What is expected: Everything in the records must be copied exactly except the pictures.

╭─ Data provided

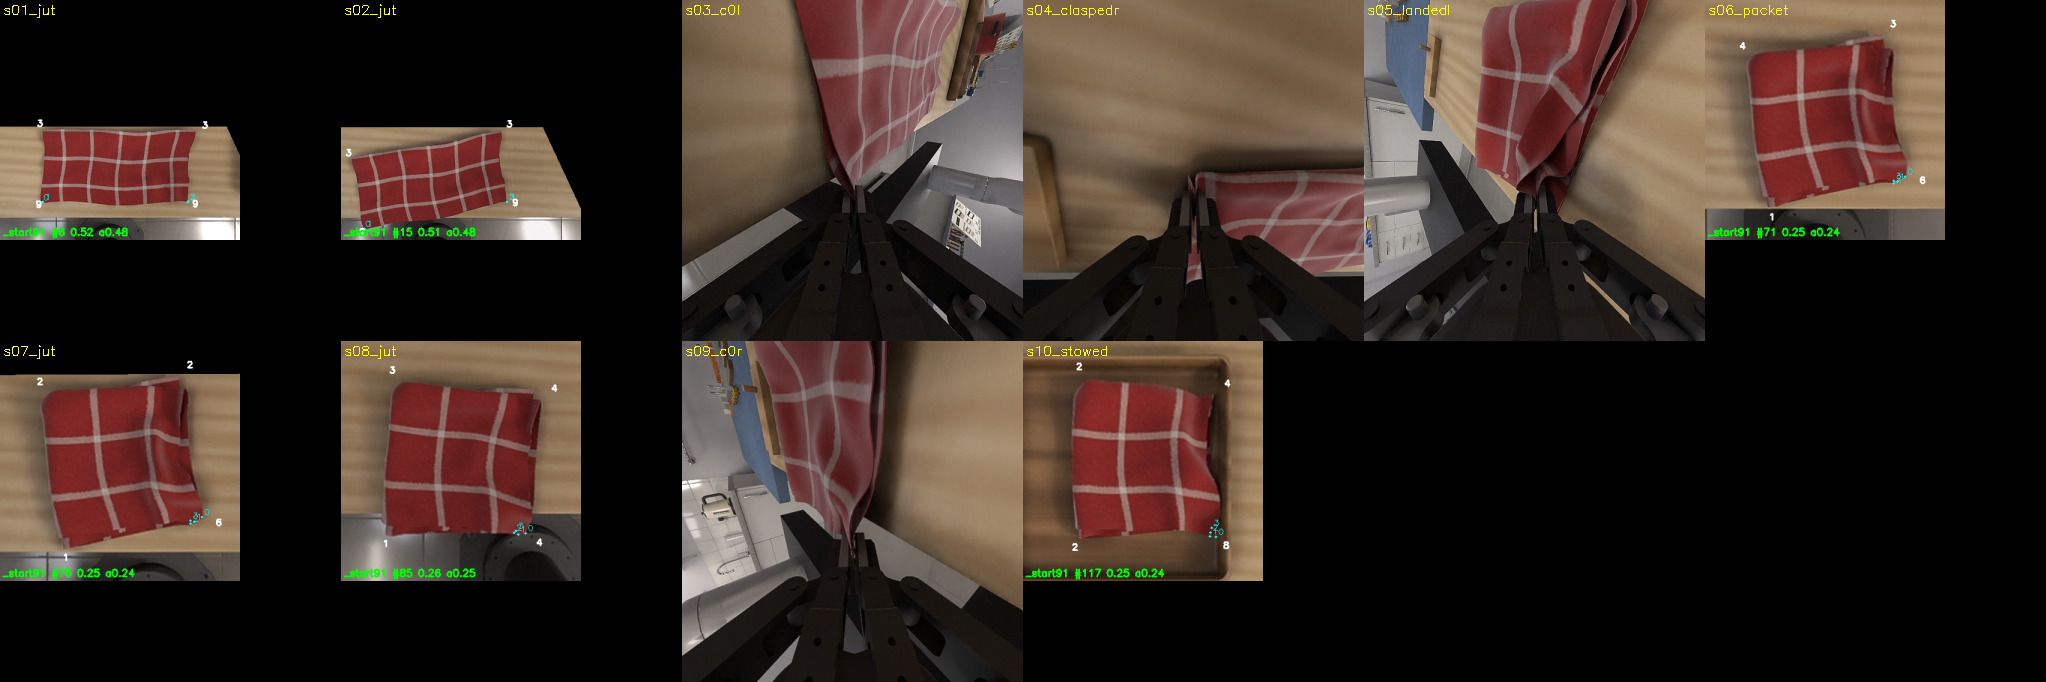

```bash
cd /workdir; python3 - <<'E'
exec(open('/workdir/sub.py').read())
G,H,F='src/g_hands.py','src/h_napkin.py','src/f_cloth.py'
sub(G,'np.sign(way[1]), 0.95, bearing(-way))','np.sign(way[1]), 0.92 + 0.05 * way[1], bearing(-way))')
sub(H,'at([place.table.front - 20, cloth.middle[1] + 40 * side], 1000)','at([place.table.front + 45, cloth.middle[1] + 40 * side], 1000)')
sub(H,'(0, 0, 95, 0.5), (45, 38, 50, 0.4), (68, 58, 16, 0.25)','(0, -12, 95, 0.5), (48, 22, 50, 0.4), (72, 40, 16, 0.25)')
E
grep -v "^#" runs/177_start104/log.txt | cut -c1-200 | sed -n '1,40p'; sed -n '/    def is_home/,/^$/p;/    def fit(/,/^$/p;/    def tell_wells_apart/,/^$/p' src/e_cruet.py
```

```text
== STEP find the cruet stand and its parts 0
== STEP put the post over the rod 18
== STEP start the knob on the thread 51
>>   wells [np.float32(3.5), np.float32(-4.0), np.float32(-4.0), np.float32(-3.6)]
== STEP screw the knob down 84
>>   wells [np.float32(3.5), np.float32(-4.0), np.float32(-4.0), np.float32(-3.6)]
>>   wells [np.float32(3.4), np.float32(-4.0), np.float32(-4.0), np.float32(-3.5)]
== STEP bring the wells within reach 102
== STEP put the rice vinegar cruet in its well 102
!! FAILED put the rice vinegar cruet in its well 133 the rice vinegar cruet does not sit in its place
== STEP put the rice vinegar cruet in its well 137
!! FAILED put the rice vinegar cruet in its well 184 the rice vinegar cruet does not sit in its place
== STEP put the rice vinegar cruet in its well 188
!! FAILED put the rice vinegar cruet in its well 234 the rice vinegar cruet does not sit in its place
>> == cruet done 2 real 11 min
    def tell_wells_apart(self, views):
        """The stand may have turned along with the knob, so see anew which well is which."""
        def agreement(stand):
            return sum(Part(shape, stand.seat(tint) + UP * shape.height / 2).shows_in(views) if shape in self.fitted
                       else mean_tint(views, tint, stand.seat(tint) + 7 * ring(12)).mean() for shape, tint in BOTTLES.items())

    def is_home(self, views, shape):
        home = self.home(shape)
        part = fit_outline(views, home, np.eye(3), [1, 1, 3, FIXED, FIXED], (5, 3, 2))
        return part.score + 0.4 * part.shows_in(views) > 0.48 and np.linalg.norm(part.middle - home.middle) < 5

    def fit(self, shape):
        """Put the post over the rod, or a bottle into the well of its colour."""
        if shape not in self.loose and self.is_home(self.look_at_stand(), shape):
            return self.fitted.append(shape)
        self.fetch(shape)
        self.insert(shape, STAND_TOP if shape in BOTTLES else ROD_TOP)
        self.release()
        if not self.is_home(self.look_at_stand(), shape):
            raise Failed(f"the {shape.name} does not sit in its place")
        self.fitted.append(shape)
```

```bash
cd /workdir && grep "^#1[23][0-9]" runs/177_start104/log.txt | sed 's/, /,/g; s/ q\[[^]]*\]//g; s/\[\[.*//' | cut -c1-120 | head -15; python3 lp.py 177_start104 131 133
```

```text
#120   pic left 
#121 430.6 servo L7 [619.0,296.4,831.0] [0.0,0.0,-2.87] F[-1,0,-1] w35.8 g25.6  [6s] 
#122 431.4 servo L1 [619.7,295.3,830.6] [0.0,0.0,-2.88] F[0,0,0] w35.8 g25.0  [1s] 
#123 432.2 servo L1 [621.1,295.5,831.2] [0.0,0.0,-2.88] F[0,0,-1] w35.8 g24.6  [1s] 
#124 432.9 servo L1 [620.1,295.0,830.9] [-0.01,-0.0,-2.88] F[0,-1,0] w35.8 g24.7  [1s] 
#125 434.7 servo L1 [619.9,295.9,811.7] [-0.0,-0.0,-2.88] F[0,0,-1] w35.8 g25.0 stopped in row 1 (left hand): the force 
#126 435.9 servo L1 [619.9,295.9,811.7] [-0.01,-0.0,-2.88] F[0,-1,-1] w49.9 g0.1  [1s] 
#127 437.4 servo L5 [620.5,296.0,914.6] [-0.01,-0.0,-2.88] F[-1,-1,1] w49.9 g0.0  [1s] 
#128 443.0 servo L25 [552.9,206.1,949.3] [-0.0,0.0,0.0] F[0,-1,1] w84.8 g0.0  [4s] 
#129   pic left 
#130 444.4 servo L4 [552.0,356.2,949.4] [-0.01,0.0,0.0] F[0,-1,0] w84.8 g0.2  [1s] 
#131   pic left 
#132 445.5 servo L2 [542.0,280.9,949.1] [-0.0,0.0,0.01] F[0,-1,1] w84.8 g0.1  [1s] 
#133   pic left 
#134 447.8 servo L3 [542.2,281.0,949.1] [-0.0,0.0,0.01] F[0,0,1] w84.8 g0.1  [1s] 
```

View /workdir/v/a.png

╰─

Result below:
```bash
cd /workdir; python3 - <<'E'
exec(open('/workdir/sub.py').read())
G,H,F='src/g_hands.py','src/h_napkin.py','src/f_cloth.py'
sub(G,'np.sign(way[1]), 0.95, bearing(-way))','np.sign(way[1]), 0.92 + 0.05 * way[1], bearing(-way))')
sub(H,'at([place.table.front - 20, cloth.middle[1] + 40 * side], 1000)','at([place.table.front + 45, cloth.middle[1] + 40 * side], 1000)')
sub(H,'(0, 0, 95, 0.5), (45, 38, 50, 0.4), (68, 58, 16, 0.25)','(0, -12, 95, 0.5), (48, 22, 50, 0.4), (72, 40, 16, 0.25)')
E
grep -v "^#" runs/177_start104/log.txt | cut -c1-200 | sed -n '1,40p'; sed -n '/    def is_home/,/^$/p;/    def fit(/,/^$/p;/    def tell_wells_apart/,/^$/p' src/e_cruet.py
```

```text
== STEP find the cruet stand and its parts 0
== STEP put the post over the rod 18
== STEP start the knob on the thread 51
>>   wells [np.float32(3.5), np.float32(-4.0), np.float32(-4.0), np.float32(-3.6)]
== STEP screw the knob down 84
>>   wells [np.float32(3.5), np.float32(-4.0), np.float32(-4.0), np.float32(-3.6)]
>>   wells [np.float32(3.4), np.float32(-4.0), np.float32(-4.0), np.float32(-3.5)]
== STEP bring the wells within reach 102
== STEP put the rice vinegar cruet in its well 102
!! FAILED put the rice vinegar cruet in its well 133 the rice vinegar cruet does not sit in its place
== STEP put the rice vinegar cruet in its well 137
!! FAILED put the rice vinegar cruet in its well 184 the rice vinegar cruet does not sit in its place
== STEP put the rice vinegar cruet in its well 188
!! FAILED put the rice vinegar cruet in its well 234 the rice vinegar cruet does not sit in its place
>> == cruet done 2 real 11 min
    def tell_wells_apart(self, views):
        """The stand may have turned along with the knob, so see anew which well is which."""
        def agreement(stand):
            return sum(Part(shape, stand.seat(tint) + UP * shape.height / 2).shows_in(views) if shape in self.fitted
                       else mean_tint(views, tint, stand.seat(tint) + 7 * ring(12)).mean() for shape, tint in BOTTLES.items())

    def is_home(self, views, shape):
        home = self.home(shape)
        part = fit_outline(views, home, np.eye(3), [1, 1, 3, FIXED, FIXED], (5, 3, 2))
        return part.score + 0.4 * part.shows_in(views) > 0.48 and np.linalg.norm(part.middle - home.middle) < 5

    def fit(self, shape):
        """Put the post over the rod, or a bottle into the well of its colour."""
        if shape not in self.loose and self.is_home(self.look_at_stand(), shape):
            return self.fitted.append(shape)
        self.fetch(shape)
        self.insert(shape, STAND_TOP if shape in BOTTLES else ROD_TOP)
        self.release()
        if not self.is_home(self.look_at_stand(), shape):
            raise Failed(f"the {shape.name} does not sit in its place")
        self.fitted.append(shape)
```

```bash
cd /workdir && grep "^#1[23][0-9]" runs/177_start104/log.txt | sed 's/, /,/g; s/ q\[[^]]*\]//g; s/\[\[.*//' | cut -c1-120 | head -15; python3 lp.py 177_start104 131 133
```

```text
#120   pic left 
#121 430.6 servo L7 [619.0,296.4,831.0] [0.0,0.0,-2.87] F[-1,0,-1] w35.8 g25.6  [6s] 
#122 431.4 servo L1 [619.7,295.3,830.6] [0.0,0.0,-2.88] F[0,0,0] w35.8 g25.0  [1s] 
#123 432.2 servo L1 [621.1,295.5,831.2] [0.0,0.0,-2.88] F[0,0,-1] w35.8 g24.6  [1s] 
#124 432.9 servo L1 [620.1,295.0,830.9] [-0.01,-0.0,-2.88] F[0,-1,0] w35.8 g24.7  [1s] 
#125 434.7 servo L1 [619.9,295.9,811.7] [-0.0,-0.0,-2.88] F[0,0,-1] w35.8 g25.0 stopped in row 1 (left hand): the force 
#126 435.9 servo L1 [619.9,295.9,811.7] [-0.01,-0.0,-2.88] F[0,-1,-1] w49.9 g0.1  [1s] 
#127 437.4 servo L5 [620.5,296.0,914.6] [-0.01,-0.0,-2.88] F[-1,-1,1] w49.9 g0.0  [1s] 
#128 443.0 servo L25 [552.9,206.1,949.3] [-0.0,0.0,0.0] F[0,-1,1] w84.8 g0.0  [4s] 
#129   pic left 
#130 444.4 servo L4 [552.0,356.2,949.4] [-0.01,0.0,0.0] F[0,-1,0] w84.8 g0.2  [1s] 
#131   pic left 
#132 445.5 servo L2 [542.0,280.9,949.1] [-0.0,0.0,0.01] F[0,-1,1] w84.8 g0.1  [1s] 
#133   pic left 
#134 447.8 servo L3 [542.2,281.0,949.1] [-0.0,0.0,0.01] F[0,0,1] w84.8 g0.1  [1s] 
```

View /workdir/v/a.png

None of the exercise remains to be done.